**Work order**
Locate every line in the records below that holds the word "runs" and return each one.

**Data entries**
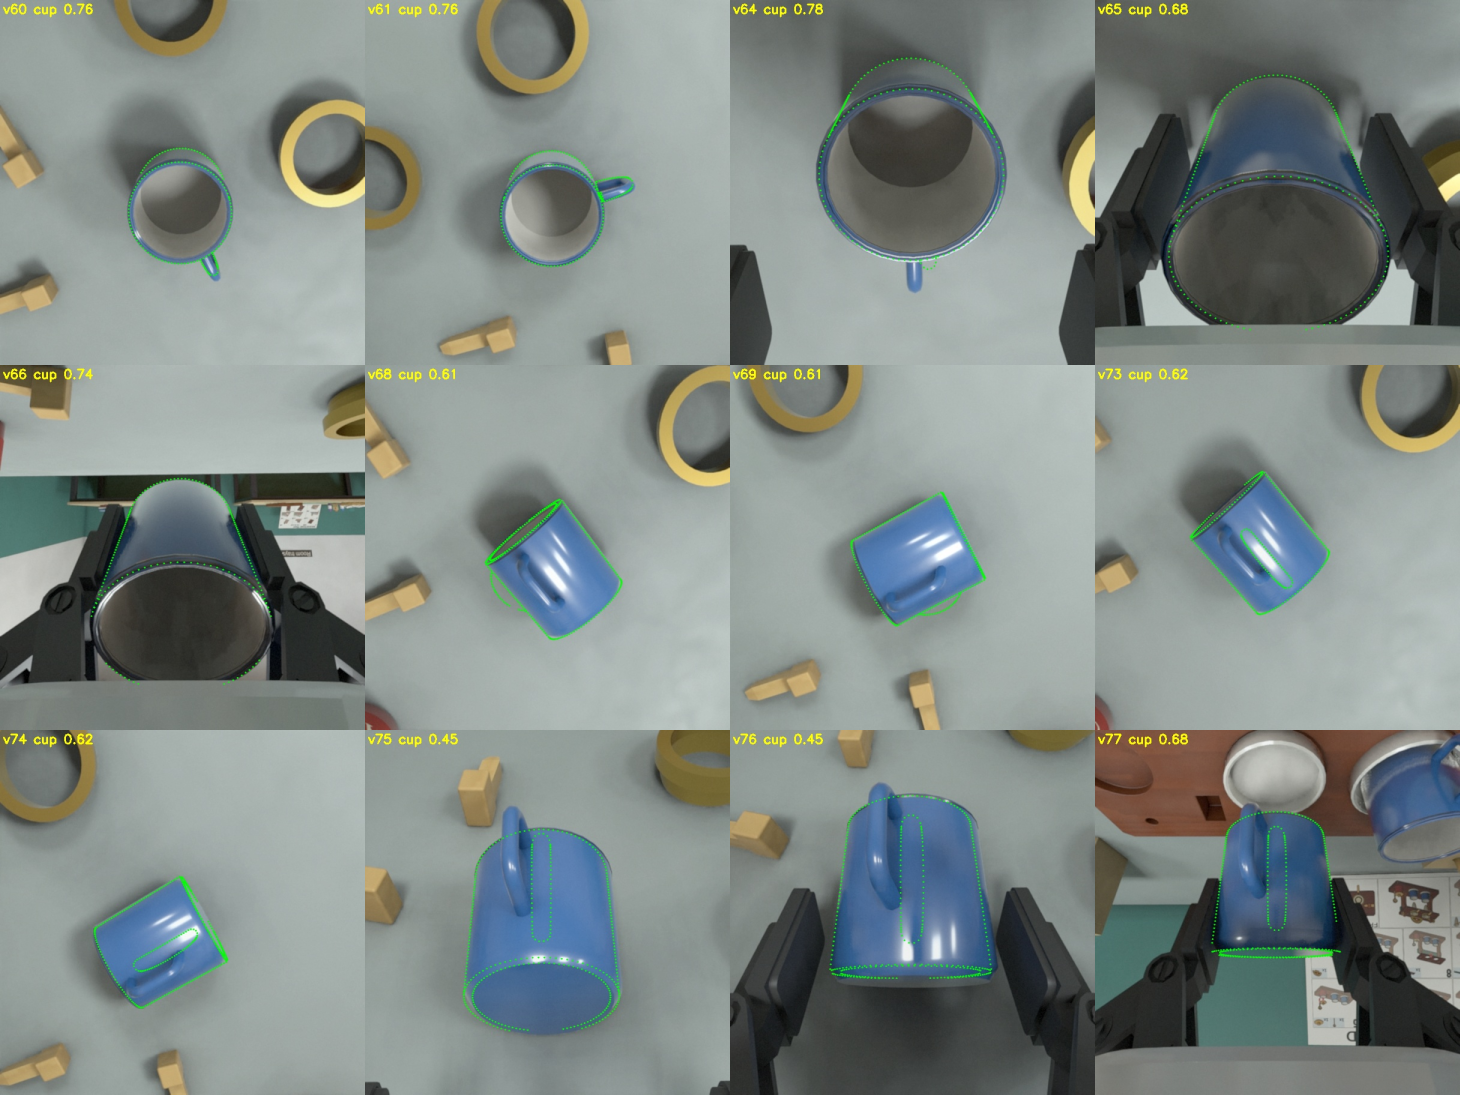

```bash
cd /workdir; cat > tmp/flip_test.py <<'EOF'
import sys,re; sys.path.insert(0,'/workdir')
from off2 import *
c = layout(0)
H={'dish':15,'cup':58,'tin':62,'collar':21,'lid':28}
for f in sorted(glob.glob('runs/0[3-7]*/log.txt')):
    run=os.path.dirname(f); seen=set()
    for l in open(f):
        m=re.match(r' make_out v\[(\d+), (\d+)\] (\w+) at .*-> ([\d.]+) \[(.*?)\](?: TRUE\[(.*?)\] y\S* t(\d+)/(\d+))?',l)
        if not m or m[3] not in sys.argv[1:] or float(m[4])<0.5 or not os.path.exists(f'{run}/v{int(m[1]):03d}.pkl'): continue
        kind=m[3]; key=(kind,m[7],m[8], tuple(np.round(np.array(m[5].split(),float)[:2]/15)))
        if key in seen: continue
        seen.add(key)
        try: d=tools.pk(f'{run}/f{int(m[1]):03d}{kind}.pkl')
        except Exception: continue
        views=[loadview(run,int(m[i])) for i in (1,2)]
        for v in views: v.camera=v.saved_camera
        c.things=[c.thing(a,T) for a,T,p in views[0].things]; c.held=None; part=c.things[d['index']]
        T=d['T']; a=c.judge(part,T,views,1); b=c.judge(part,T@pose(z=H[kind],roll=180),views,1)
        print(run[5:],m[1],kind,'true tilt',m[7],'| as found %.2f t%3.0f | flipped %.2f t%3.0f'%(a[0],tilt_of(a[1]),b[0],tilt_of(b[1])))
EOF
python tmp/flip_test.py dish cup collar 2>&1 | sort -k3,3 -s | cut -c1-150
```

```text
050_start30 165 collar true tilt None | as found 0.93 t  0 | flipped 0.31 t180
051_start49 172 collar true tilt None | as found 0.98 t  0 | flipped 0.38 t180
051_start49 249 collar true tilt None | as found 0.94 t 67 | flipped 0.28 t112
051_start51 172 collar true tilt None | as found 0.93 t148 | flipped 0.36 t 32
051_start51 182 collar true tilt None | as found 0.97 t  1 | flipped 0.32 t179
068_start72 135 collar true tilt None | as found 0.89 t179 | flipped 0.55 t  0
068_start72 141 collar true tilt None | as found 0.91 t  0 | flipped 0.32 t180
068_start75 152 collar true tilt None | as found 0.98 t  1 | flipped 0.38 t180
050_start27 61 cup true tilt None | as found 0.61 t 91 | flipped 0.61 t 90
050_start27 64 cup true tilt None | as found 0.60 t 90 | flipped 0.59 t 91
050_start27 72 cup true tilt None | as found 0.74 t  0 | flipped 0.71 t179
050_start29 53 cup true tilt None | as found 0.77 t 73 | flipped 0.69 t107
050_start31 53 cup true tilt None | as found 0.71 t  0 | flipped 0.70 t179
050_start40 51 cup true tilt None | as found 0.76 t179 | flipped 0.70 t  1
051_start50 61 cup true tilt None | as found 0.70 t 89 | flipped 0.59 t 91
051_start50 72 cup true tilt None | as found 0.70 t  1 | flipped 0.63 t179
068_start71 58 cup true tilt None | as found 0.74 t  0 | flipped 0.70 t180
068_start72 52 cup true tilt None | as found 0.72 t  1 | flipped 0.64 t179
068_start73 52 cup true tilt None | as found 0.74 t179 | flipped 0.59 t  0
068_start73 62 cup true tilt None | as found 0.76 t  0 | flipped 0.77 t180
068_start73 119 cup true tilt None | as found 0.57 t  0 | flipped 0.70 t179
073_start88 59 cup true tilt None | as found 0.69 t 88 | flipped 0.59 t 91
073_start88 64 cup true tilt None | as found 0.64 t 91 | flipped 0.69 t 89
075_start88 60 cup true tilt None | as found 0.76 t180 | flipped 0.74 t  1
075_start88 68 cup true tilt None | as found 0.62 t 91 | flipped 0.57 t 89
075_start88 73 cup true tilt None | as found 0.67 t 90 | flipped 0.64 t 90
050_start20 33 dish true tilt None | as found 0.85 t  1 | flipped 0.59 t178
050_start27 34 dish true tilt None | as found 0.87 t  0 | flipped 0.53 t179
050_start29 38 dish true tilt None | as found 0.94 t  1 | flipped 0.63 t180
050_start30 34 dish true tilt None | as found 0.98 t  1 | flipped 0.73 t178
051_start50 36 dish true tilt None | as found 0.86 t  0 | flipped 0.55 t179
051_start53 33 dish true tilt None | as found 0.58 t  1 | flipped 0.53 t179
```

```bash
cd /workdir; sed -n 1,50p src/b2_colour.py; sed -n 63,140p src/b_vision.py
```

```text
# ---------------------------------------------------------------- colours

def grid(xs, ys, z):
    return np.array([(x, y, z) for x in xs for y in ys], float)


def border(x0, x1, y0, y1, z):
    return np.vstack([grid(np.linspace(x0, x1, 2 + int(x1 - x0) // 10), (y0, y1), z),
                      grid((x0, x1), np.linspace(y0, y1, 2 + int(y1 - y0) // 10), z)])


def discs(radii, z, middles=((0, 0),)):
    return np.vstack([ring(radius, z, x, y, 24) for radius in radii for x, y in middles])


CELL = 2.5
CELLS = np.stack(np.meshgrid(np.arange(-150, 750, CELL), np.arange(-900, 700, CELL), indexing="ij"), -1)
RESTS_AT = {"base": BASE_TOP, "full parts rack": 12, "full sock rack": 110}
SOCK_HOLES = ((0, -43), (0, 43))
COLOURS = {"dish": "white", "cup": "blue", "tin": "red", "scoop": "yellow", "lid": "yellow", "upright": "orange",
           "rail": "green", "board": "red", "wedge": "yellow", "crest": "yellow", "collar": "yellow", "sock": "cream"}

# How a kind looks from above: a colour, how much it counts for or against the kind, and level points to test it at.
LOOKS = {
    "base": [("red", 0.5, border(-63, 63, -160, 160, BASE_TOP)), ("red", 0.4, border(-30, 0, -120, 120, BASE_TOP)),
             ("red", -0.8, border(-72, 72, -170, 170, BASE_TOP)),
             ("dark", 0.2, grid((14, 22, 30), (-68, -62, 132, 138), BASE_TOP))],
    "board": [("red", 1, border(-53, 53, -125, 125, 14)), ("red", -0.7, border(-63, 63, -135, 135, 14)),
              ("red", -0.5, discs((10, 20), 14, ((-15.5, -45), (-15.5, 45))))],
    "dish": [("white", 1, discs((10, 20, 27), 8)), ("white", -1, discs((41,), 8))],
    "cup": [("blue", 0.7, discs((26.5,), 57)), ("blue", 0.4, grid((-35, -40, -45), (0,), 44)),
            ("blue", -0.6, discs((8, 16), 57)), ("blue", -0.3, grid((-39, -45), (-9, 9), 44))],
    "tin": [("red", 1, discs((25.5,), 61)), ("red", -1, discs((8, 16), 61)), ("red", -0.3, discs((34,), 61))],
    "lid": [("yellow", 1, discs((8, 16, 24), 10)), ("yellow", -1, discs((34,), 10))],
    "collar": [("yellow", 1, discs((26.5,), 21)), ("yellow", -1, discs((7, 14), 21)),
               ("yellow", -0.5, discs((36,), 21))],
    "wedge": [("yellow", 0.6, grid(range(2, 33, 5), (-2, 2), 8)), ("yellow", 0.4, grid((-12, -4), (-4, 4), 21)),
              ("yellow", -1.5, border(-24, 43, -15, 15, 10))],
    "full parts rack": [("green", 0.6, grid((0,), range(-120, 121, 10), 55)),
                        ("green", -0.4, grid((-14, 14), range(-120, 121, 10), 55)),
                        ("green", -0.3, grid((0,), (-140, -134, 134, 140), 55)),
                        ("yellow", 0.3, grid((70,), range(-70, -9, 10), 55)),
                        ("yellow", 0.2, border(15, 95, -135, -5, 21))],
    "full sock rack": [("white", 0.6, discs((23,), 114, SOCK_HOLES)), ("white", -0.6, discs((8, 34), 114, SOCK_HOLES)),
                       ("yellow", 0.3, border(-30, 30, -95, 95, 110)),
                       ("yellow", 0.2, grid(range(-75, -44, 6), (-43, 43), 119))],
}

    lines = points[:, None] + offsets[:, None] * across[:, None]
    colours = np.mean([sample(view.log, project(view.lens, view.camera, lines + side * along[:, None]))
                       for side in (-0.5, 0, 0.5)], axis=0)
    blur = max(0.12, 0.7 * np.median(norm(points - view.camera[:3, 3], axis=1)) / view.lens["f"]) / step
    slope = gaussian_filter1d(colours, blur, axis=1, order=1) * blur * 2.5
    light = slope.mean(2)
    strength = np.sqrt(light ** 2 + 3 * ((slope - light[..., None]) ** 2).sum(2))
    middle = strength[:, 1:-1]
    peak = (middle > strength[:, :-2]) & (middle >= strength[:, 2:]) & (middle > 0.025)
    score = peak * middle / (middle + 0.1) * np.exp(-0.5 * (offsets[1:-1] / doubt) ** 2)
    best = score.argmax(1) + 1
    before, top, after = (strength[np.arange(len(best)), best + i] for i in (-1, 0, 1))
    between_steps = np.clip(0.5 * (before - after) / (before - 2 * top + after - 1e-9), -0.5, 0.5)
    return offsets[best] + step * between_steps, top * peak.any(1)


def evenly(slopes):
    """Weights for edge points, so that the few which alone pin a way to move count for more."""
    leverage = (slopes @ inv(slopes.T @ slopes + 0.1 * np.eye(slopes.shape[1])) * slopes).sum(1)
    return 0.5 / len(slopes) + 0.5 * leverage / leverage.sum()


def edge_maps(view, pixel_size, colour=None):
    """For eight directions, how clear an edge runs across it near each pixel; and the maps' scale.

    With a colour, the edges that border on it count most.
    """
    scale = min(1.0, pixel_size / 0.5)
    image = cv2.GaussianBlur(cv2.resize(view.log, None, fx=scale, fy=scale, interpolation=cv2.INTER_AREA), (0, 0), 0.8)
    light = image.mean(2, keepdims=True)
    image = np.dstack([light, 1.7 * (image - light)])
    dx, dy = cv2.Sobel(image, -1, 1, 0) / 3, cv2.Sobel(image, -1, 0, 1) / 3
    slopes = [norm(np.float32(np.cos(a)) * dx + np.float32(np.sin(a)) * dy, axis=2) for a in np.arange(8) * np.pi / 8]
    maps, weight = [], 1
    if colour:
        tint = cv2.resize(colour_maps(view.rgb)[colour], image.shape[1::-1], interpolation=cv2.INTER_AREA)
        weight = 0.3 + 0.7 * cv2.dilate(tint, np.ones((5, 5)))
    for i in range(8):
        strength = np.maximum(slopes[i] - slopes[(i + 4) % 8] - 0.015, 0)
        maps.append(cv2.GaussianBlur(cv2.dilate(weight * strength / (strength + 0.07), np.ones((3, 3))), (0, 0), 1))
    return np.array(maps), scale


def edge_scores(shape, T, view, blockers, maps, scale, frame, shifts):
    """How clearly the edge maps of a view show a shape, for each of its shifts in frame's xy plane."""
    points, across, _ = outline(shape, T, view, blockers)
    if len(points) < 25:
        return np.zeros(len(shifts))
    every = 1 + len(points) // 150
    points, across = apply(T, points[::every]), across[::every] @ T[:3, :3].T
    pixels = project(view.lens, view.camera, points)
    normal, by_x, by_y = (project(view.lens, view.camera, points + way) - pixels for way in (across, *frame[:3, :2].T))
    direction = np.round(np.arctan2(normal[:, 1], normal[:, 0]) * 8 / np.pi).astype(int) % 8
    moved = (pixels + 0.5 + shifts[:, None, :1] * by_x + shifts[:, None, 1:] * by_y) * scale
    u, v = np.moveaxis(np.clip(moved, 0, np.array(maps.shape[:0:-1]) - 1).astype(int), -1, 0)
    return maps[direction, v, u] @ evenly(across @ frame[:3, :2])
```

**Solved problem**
for f in sorted(glob.glob('runs/0[3-7]*/log.txt')):
    """For eight directions, how clear an edge runs across it near each pixel; and the maps' scale.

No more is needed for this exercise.